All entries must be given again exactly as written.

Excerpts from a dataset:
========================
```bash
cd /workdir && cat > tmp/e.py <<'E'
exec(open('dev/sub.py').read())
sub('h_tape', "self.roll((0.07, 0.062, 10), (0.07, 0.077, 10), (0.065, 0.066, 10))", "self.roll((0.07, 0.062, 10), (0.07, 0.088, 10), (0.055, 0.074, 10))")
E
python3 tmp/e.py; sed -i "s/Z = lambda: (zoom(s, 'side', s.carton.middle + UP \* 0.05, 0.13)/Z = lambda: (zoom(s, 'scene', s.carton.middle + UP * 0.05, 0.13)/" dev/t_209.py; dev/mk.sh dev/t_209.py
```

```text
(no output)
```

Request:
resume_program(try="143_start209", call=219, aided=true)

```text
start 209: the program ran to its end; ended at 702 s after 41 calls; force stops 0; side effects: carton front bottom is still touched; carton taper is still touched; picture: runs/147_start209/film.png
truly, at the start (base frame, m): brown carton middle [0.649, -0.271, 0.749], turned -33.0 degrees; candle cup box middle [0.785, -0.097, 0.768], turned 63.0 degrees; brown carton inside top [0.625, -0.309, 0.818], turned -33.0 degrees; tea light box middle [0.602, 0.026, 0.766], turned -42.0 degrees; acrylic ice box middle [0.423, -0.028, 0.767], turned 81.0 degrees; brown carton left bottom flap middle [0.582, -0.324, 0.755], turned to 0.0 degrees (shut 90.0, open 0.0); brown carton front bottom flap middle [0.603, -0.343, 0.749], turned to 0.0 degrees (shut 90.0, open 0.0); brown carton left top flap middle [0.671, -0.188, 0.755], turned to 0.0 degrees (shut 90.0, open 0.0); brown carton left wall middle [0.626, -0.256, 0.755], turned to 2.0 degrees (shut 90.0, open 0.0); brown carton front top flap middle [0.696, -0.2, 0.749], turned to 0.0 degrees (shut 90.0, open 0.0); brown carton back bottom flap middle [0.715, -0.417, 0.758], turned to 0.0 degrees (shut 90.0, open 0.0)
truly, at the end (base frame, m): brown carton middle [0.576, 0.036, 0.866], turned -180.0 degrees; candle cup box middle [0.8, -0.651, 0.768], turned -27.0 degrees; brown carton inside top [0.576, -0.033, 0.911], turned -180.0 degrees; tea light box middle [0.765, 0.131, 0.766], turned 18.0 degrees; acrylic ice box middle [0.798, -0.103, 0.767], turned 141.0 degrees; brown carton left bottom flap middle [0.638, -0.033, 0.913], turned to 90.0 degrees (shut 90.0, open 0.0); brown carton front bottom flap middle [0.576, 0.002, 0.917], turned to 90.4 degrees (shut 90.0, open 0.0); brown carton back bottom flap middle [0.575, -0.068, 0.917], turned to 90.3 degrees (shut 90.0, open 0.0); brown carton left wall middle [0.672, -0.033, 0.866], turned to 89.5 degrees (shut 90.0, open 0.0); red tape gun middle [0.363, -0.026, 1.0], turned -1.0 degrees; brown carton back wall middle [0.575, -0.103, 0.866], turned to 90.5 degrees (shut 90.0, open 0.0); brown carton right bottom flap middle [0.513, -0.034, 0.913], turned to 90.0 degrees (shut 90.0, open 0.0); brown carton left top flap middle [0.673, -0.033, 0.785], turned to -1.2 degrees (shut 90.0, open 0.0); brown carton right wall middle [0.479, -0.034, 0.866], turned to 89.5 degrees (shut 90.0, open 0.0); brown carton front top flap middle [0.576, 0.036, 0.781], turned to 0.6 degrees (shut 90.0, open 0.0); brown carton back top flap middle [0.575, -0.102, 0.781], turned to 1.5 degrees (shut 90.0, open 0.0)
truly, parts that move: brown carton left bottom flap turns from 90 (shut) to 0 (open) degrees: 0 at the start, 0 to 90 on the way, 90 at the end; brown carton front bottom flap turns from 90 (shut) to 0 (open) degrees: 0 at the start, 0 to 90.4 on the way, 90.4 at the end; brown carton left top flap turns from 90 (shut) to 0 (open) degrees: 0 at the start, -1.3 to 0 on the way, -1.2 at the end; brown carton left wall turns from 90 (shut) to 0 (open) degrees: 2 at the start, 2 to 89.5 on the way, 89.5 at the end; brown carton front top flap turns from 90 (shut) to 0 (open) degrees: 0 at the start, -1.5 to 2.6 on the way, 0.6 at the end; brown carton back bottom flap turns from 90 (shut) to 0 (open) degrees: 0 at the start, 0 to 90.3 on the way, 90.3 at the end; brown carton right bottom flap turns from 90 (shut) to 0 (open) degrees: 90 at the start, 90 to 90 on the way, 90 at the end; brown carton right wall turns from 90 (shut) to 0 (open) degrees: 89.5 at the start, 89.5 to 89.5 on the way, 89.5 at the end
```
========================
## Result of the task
```bash
cd /workdir && cat > tmp/e.py <<'E'
exec(open('dev/sub.py').read())
sub('h_tape', "self.roll((0.07, 0.062, 10), (0.07, 0.077, 10), (0.065, 0.066, 10))", "self.roll((0.07, 0.062, 10), (0.07, 0.088, 10), (0.055, 0.074, 10))")
E
python3 tmp/e.py; sed -i "s/Z = lambda: (zoom(s, 'side', s.carton.middle + UP \* 0.05, 0.13)/Z = lambda: (zoom(s, 'scene', s.carton.middle + UP * 0.05, 0.13)/" dev/t_209.py; dev/mk.sh dev/t_209.py
```

```text
(no output)
```

Request:
resume_program(try="143_start209", call=219, aided=true)

```text
start 209: the program ran to its end; ended at 702 s after 41 calls; force stops 0; side effects: carton front bottom is still touched; carton taper is still touched; picture: runs/147_start209/film.png
truly, at the start (base frame, m): brown carton middle [0.649, -0.271, 0.749], turned -33.0 degrees; candle cup box middle [0.785, -0.097, 0.768], turned 63.0 degrees; brown carton inside top [0.625, -0.309, 0.818], turned -33.0 degrees; tea light box middle [0.602, 0.026, 0.766], turned -42.0 degrees; acrylic ice box middle [0.423, -0.028, 0.767], turned 81.0 degrees; brown carton left bottom flap middle [0.582, -0.324, 0.755], turned to 0.0 degrees (shut 90.0, open 0.0); brown carton front bottom flap middle [0.603, -0.343, 0.749], turned to 0.0 degrees (shut 90.0, open 0.0); brown carton left top flap middle [0.671, -0.188, 0.755], turned to 0.0 degrees (shut 90.0, open 0.0); brown carton left wall middle [0.626, -0.256, 0.755], turned to 2.0 degrees (shut 90.0, open 0.0); brown carton front top flap middle [0.696, -0.2, 0.749], turned to 0.0 degrees (shut 90.0, open 0.0); brown carton back bottom flap middle [0.715, -0.417, 0.758], turned to 0.0 degrees (shut 90.0, open 0.0)
truly, at the end (base frame, m): brown carton middle [0.576, 0.036, 0.866], turned -180.0 degrees; candle cup box middle [0.8, -0.651, 0.768], turned -27.0 degrees; brown carton inside top [0.576, -0.033, 0.911], turned -180.0 degrees; tea light box middle [0.765, 0.131, 0.766], turned 18.0 degrees; acrylic ice box middle [0.798, -0.103, 0.767], turned 141.0 degrees; brown carton left bottom flap middle [0.638, -0.033, 0.913], turned to 90.0 degrees (shut 90.0, open 0.0); brown carton front bottom flap middle [0.576, 0.002, 0.917], turned to 90.4 degrees (shut 90.0, open 0.0); brown carton back bottom flap middle [0.575, -0.068, 0.917], turned to 90.3 degrees (shut 90.0, open 0.0); brown carton left wall middle [0.672, -0.033, 0.866], turned to 89.5 degrees (shut 90.0, open 0.0); red tape gun middle [0.363, -0.026, 1.0], turned -1.0 degrees; brown carton back wall middle [0.575, -0.103, 0.866], turned to 90.5 degrees (shut 90.0, open 0.0); brown carton right bottom flap middle [0.513, -0.034, 0.913], turned to 90.0 degrees (shut 90.0, open 0.0); brown carton left top flap middle [0.673, -0.033, 0.785], turned to -1.2 degrees (shut 90.0, open 0.0); brown carton right wall middle [0.479, -0.034, 0.866], turned to 89.5 degrees (shut 90.0, open 0.0); brown carton front top flap middle [0.576, 0.036, 0.781], turned to 0.6 degrees (shut 90.0, open 0.0); brown carton back top flap middle [0.575, -0.102, 0.781], turned to 1.5 degrees (shut 90.0, open 0.0)
truly, parts that move: brown carton left bottom flap turns from 90 (shut) to 0 (open) degrees: 0 at the start, 0 to 90 on the way, 90 at the end; brown carton front bottom flap turns from 90 (shut) to 0 (open) degrees: 0 at the start, 0 to 90.4 on the way, 90.4 at the end; brown carton left top flap turns from 90 (shut) to 0 (open) degrees: 0 at the start, -1.3 to 0 on the way, -1.2 at the end; brown carton left wall turns from 90 (shut) to 0 (open) degrees: 2 at the start, 2 to 89.5 on the way, 89.5 at the end; brown carton front top flap turns from 90 (shut) to 0 (open) degrees: 0 at the start, -1.5 to 2.6 on the way, 0.6 at the end; brown carton back bottom flap turns from 90 (shut) to 0 (open) degrees: 0 at the start, 0 to 90.3 on the way, 90.3 at the end; brown carton right bottom flap turns from 90 (shut) to 0 (open) degrees: 90 at the start, 90 to 90 on the way, 90 at the end; brown carton right wall turns from 90 (shut) to 0 (open) degrees: 89.5 at the start, 89.5 to 89.5 on the way, 89.5 at the end
```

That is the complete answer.